☆化石新聞第8刊☆

三葉虫について

こんにちは。学芸員の小林です!化石館で働き始めて初の冬になりますが、四賀の朝晩の冷え込みに早くも音を上げそうです(笑)今回は、化石新聞第8刊~三葉虫について~です。三葉虫はアンモナイトに並ぶ代表的な古生物であり、キモかわいいフォルムでお子さんから大人の方まで人気を集めています。しかし、三葉虫の生態や詳しいところまでは知らない方が多いのではないでしょうか。そこで今回は、三葉虫についてひも解いていきます。

三葉虫の由来

三葉虫の名前の由来は、ギリシャ語で「3」を表す「Tria」と葉っぱを表す「Lobus」を日本語訳したところから来ています。これだけ聞いても、まず、「3」と「葉っぱ」の意味が分かりませんよね。この「3」と「葉っぱ」の意味は、三葉虫の背面(人間でいえば背中部分)の殻が真ん中の葉っぱ状の器官(中葉)と左右の葉っぱ状の器官(側葉)によって、3つに区切られているということです。つまり、背面の殻が3つの葉っぱのような器官で構成されているので三葉虫と呼ばれているのです。

今年度の夏休み講座で作成した三葉虫の写真

今年度の夏休み講座で作成した三葉虫

 

三葉虫は何の仲間?

三葉虫は大きなグループで見れば、クモやエビ、昆虫などを含む節足動物で、古生代に海に生息していた生き物です。もう少し細かく見れば、鋏角類(きょうかくるい)というグループに属し、サソリやクモ、カブトガニなどの親戚です。特徴は、あごがなく、触覚はあり、頭と身体の幅が広い寸胴体型なところです。

今年度の夏休み講座で作成した三葉虫の写真

今年度の夏休み講座で作成した三葉虫

 

様々な種類の三葉虫

三葉虫には身体の大きさが違ったり、違う特徴を持っていたりするなど、2万種あまりの個体が報告されています。泥に潜るもの、泳げるものなど様々です。そこで今回は、三葉虫の種類の中で、いくつか面白いものをご紹介します。

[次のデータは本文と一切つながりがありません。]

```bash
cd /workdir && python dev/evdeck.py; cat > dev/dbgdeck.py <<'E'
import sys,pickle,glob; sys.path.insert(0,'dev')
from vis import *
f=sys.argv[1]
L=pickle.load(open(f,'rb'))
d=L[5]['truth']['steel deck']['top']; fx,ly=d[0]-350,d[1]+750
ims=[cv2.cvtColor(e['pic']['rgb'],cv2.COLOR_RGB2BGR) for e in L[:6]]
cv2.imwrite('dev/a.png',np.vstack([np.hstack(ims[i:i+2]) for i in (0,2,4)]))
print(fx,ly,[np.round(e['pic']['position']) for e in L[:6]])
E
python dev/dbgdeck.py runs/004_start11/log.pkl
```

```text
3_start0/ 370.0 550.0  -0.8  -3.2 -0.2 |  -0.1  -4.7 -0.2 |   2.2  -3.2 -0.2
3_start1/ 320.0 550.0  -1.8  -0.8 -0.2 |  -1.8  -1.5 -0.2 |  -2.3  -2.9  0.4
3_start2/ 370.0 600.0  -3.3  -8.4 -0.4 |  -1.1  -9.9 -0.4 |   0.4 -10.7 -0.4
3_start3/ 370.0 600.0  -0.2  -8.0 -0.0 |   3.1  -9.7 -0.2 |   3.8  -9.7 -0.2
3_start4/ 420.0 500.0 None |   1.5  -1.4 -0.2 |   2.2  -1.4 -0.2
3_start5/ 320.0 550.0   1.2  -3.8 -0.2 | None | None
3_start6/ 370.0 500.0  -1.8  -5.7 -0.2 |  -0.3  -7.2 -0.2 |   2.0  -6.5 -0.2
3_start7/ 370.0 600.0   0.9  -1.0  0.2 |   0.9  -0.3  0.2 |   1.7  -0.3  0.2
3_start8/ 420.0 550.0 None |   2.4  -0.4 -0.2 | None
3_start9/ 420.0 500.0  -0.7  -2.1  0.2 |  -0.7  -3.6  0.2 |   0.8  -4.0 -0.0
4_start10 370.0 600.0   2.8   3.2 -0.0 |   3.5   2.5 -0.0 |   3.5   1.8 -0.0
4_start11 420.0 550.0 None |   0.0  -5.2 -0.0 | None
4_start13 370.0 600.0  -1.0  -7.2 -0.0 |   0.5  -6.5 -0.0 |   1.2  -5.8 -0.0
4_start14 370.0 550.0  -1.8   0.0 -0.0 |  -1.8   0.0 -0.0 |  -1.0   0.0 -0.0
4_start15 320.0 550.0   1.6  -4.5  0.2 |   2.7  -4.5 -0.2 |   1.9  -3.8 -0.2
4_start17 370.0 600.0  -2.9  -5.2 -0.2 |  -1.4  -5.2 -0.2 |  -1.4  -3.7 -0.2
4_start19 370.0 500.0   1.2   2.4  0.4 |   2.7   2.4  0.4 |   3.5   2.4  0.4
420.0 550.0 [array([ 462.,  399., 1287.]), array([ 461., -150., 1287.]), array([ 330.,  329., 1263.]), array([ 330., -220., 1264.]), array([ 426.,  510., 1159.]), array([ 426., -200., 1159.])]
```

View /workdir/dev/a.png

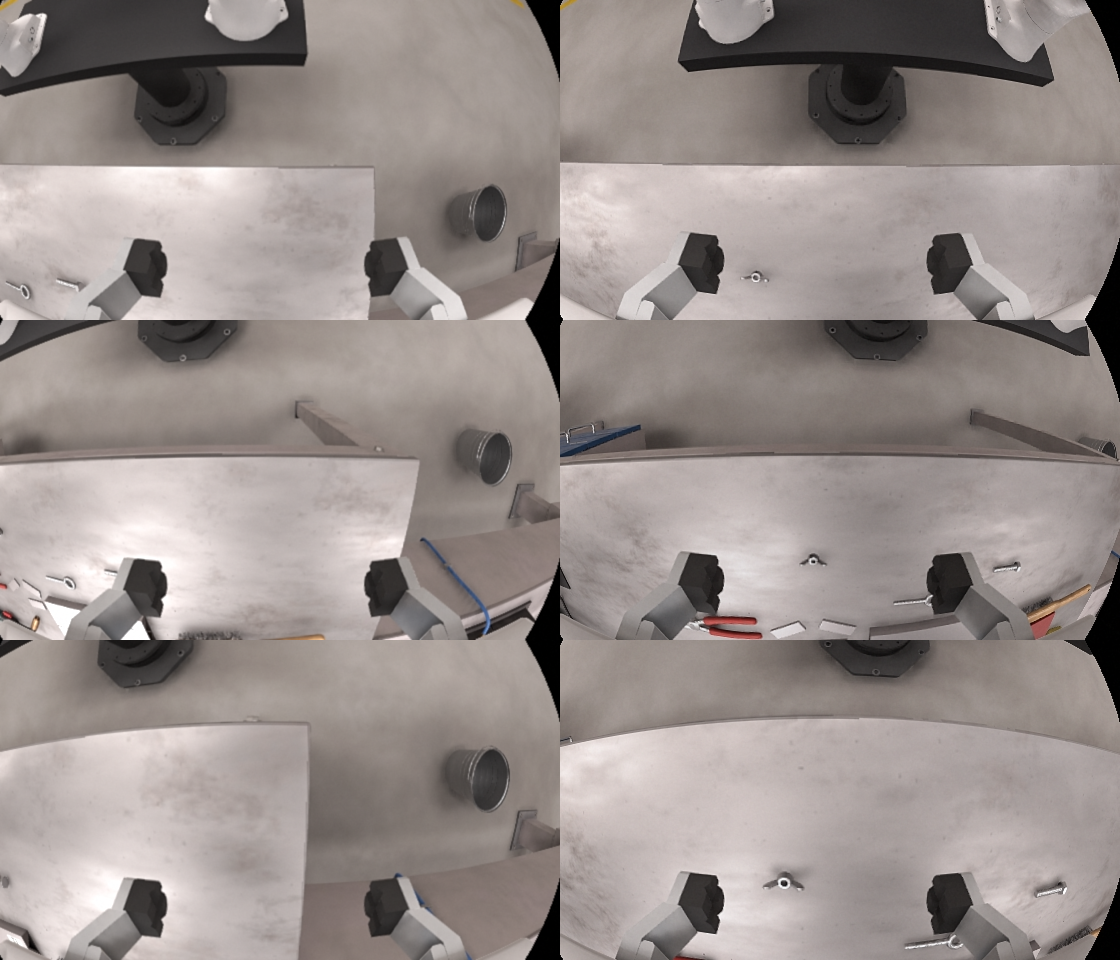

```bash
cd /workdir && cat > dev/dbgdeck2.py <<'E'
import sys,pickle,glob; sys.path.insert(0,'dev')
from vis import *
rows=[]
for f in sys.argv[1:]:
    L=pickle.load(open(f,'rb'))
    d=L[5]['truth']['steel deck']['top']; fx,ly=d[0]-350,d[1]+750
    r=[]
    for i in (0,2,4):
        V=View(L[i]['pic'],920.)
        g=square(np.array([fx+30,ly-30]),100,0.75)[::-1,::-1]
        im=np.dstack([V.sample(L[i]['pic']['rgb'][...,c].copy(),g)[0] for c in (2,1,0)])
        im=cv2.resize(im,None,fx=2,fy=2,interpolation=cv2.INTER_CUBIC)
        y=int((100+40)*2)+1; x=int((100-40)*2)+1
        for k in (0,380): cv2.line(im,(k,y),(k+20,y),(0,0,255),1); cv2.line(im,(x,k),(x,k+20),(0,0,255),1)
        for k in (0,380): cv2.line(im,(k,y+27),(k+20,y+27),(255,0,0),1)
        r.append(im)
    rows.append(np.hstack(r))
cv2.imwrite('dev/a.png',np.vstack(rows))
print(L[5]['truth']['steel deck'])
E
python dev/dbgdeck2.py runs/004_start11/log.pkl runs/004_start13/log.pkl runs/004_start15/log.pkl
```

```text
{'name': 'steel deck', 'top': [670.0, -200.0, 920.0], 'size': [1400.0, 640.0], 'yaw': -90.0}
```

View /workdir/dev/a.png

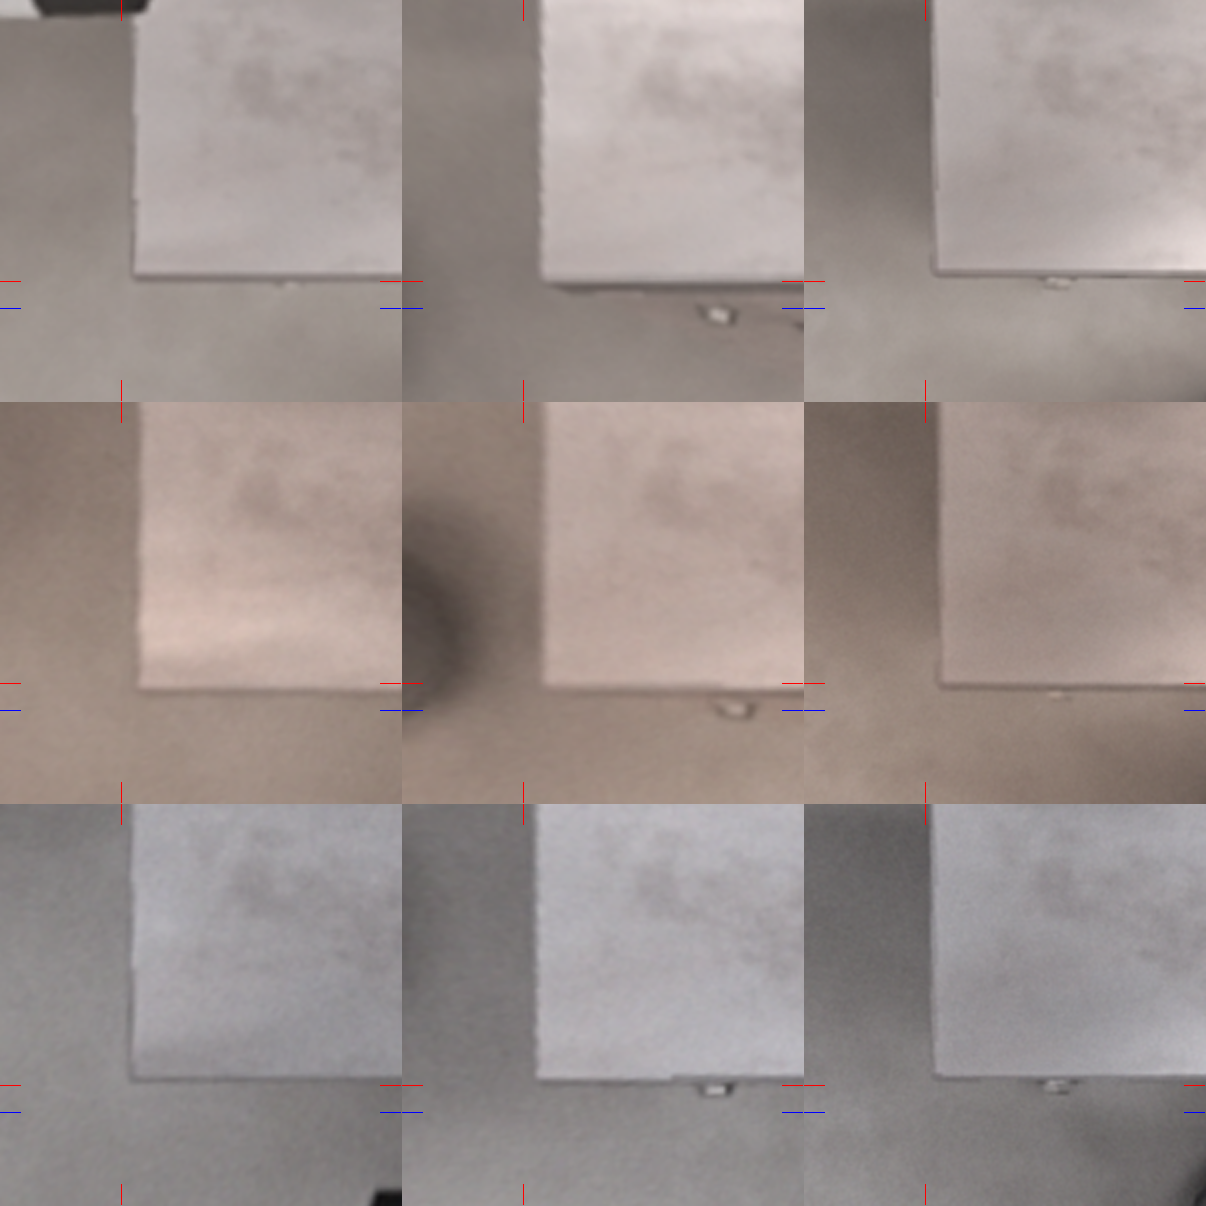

  • ナラオイヤカンブリア紀に生息し、背面の殻を持たない裸族系三葉虫。固い殻を持たず、比較的柔らかい器官しか持たないので、化石として残ることは貴重です。
  • レドリキア→真ん中の葉っぱ状の器官(中葉)、左右の葉っぱ状の器官(側葉)がしっかりと見て取れるベーシック系三葉虫。
  • レオプリウリーデス→オルドビス紀に生息し、昆虫のような大きな目(複眼)を持つ細身のお目目ぱっちりアイドル系三葉虫。
  • ファコプス→シルル紀、デボン紀に栄え、三葉虫といえばコレ!というポピュラー系三葉虫。また、外敵が来たら身体を丸めて身を守るダンゴムシ系三葉虫でもあります。
  • ドロトプス→デボン紀に生息し、身体中にトゲを持つ、オラオラ系三葉虫。

最後に

以上、今回は三葉虫の由来から仲間、種類までご紹介いたしました。何となく三葉虫のイメージはできたでしょうか?百聞は一見に如かずです。まずは化石館に来館し、2階に展示中の三葉虫を鑑賞して見てください。はるか太古の海にタイムスリップできます。三葉虫の暮らす海で一緒に生活しているようなイメージで観察してみてはいかがでしょうか?皆様のご来館をお待ちしております。